Today, we’re premiering a new song from Matthew Check called “Lovely to Have Met You.” It’s an acoustic guitar driven confessional, heavy with emotion and dripping with melodic hooks. It is at once sparse and incredibly catchy. It’s a thinking man’s drinking song about his own specific heartache, and yet never gets too particular not to be accessible. RIYL: Tim Easton, Bob Dylan, Ronnie Fauss. 
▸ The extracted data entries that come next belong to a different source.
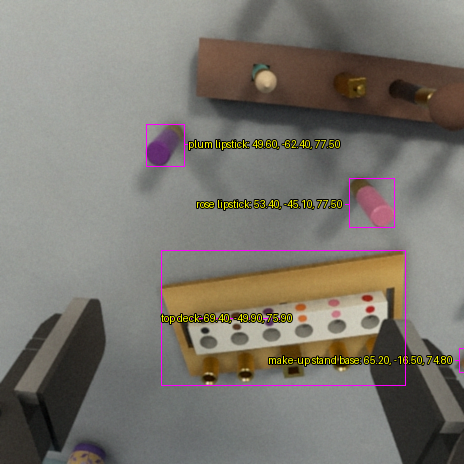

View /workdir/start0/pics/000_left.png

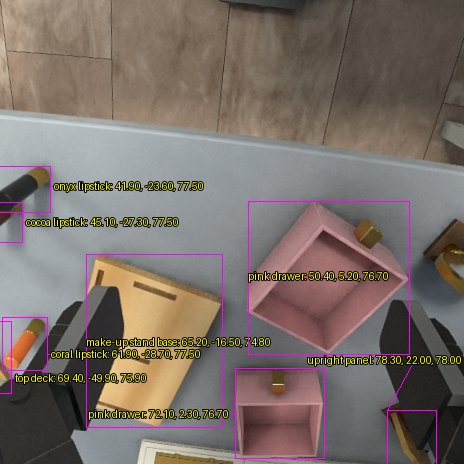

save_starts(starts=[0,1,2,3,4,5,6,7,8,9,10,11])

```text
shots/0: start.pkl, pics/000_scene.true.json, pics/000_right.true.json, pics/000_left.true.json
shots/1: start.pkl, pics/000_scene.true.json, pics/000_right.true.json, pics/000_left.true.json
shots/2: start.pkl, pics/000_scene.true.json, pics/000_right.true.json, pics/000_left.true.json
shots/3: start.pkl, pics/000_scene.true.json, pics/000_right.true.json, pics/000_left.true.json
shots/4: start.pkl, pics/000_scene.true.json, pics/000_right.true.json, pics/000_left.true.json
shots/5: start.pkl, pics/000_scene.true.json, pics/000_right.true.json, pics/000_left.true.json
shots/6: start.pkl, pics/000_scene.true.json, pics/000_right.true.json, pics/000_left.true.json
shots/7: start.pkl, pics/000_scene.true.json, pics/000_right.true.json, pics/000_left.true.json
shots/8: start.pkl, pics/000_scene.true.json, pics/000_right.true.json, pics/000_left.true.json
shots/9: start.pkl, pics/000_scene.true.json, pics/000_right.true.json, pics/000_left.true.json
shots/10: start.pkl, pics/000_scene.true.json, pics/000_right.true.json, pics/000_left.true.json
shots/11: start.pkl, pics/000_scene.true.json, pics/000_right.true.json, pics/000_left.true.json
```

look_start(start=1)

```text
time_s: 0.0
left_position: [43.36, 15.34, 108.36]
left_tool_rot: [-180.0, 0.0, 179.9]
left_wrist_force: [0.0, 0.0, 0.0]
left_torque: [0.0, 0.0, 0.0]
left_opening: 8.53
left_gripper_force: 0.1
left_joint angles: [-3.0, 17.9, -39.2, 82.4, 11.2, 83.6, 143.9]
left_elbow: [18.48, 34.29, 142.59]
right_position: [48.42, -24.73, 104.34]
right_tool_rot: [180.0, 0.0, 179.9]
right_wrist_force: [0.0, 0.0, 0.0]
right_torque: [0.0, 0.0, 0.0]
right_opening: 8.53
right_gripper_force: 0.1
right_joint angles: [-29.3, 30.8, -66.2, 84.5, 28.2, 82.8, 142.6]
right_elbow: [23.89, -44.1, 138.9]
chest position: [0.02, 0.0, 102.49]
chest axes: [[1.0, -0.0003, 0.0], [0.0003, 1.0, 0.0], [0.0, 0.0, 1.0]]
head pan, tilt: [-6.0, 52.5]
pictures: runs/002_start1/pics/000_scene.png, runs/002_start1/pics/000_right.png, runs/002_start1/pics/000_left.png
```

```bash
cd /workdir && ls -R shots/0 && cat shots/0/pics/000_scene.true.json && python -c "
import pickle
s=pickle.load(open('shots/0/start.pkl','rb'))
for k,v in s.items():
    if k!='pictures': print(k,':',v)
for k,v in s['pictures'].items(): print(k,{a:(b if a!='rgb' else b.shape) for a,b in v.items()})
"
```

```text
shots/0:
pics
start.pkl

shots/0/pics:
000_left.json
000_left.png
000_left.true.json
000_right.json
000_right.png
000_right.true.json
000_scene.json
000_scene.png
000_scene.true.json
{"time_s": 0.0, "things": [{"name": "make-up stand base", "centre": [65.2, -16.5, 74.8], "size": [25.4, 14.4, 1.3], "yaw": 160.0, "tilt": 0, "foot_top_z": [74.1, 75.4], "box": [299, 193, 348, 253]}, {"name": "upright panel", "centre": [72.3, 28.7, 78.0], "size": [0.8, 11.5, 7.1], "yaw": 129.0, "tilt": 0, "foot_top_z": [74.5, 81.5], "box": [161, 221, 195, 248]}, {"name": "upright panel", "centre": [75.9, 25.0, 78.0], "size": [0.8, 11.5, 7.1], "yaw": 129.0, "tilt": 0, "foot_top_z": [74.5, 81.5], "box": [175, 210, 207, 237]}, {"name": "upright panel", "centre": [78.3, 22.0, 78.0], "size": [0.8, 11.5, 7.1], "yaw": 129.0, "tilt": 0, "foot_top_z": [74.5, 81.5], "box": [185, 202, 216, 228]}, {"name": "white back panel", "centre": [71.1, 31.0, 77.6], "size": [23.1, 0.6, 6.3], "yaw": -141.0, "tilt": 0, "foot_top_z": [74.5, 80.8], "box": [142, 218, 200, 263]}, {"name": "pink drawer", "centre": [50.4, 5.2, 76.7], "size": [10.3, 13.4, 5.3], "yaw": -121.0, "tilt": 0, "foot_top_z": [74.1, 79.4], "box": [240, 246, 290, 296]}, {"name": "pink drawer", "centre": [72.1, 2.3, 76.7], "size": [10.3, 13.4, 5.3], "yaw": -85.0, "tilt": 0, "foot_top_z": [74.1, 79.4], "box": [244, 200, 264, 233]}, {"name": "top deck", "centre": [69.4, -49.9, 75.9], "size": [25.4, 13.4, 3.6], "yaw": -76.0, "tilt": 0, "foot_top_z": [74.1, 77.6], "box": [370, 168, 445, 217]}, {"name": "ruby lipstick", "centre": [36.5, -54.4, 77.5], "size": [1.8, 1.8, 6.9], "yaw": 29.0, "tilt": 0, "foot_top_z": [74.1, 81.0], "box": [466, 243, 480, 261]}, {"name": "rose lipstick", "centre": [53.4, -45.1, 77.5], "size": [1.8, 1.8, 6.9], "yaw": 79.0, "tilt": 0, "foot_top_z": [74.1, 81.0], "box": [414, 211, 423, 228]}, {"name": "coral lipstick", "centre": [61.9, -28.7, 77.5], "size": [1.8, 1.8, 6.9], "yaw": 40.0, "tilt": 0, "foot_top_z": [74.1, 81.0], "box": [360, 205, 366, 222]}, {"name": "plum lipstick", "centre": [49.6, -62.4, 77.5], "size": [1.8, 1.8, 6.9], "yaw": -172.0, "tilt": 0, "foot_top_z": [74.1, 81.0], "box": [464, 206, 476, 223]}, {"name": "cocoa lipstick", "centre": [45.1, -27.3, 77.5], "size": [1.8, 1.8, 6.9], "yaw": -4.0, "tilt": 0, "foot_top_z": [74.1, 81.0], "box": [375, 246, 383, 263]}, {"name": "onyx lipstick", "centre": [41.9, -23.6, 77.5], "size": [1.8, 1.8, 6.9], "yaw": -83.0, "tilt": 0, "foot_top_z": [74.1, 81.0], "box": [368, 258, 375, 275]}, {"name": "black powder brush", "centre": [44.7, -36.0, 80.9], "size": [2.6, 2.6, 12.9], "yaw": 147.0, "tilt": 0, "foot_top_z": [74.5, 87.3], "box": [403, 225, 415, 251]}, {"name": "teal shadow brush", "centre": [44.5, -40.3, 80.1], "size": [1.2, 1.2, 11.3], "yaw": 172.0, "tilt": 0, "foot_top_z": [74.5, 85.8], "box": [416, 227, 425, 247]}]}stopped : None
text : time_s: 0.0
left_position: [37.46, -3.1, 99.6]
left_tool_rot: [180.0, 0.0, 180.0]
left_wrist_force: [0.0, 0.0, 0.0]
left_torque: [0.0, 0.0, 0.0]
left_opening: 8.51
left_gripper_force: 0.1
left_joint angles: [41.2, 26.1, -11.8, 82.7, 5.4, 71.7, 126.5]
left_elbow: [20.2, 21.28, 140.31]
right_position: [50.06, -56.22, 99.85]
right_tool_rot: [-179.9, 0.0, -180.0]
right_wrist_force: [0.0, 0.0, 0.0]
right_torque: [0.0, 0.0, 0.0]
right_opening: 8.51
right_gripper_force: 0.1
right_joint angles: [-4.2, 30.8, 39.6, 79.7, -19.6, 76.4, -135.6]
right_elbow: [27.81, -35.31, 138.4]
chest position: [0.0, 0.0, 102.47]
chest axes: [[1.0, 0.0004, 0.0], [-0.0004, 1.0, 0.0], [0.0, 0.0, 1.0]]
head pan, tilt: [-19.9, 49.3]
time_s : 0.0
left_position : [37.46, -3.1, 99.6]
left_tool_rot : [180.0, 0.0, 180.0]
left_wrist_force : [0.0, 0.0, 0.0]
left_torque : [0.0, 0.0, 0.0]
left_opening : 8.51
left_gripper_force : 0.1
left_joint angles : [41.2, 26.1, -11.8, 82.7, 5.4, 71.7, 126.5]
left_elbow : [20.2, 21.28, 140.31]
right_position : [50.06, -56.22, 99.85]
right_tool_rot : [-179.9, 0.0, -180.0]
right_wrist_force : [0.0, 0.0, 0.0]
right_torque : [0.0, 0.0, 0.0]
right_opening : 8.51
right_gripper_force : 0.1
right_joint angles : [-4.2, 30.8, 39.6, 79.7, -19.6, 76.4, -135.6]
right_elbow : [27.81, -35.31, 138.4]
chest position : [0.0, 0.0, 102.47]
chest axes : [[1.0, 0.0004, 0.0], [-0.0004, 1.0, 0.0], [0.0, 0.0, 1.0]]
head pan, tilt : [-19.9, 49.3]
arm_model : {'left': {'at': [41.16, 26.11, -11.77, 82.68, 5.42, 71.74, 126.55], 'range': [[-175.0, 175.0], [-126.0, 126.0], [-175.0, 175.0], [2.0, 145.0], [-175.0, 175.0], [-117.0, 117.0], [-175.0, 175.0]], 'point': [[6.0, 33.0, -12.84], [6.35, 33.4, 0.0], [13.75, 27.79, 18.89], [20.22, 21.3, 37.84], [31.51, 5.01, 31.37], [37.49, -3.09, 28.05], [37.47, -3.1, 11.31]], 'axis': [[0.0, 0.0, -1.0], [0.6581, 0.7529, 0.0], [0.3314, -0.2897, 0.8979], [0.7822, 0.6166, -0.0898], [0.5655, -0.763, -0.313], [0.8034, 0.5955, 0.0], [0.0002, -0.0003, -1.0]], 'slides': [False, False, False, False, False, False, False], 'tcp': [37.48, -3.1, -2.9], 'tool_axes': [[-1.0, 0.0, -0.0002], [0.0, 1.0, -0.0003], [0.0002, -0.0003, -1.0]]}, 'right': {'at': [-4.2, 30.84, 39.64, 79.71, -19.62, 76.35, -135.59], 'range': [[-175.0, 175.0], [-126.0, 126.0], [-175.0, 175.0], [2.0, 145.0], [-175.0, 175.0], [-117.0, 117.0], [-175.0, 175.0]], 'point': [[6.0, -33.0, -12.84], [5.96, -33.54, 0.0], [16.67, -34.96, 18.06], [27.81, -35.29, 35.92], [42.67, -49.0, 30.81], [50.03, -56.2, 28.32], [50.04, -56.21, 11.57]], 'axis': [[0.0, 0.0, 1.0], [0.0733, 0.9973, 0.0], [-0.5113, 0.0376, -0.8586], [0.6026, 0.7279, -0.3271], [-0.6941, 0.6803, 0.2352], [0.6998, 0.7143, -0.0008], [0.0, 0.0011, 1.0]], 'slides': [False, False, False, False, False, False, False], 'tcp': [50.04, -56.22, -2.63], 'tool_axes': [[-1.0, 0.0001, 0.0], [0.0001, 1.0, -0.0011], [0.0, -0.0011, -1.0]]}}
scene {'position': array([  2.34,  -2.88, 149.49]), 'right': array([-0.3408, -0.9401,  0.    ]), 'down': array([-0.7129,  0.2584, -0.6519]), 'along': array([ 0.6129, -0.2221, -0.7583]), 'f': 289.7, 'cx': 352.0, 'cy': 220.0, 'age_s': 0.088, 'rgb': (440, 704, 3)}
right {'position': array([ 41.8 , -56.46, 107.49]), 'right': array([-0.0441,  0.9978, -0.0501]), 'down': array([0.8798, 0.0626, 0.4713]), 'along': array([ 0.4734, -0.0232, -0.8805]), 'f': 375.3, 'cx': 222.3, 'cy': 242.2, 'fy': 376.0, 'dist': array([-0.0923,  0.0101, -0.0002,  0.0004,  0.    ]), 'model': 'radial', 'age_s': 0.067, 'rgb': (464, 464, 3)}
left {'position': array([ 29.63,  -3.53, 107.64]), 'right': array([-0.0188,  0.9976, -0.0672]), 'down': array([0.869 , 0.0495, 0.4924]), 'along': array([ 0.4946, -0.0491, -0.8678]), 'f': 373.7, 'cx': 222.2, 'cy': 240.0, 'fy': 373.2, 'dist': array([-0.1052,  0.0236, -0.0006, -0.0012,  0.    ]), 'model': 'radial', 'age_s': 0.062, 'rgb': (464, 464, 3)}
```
Here are some thoughts from Matthew himself about the song:

"'Lovely to have met you' is an old song. It was written in the fall of 2011. Back then, when I lived on the Upper East Side of Manhattan, I hung out at lots of drinking establishments, and particularly at this one awesome piano bar called 'Brandy's' on 84th and Third Avenue. Inspired somewhat, from all the time I spent at Brandy's, I always imagined 'Lovely to have met you' being performed on the piano, especially with the lyrics, 'You'll still be sure to find me any given night / drinkin' on the east end of town.' Brandy's is still going strong. These days they have outdoor seating, piping the piano through speakers into the streets and finding a way to survive like so many New York businesses have done in the past year-and-a-half."  


More information about Matthew and his upcoming album below the song.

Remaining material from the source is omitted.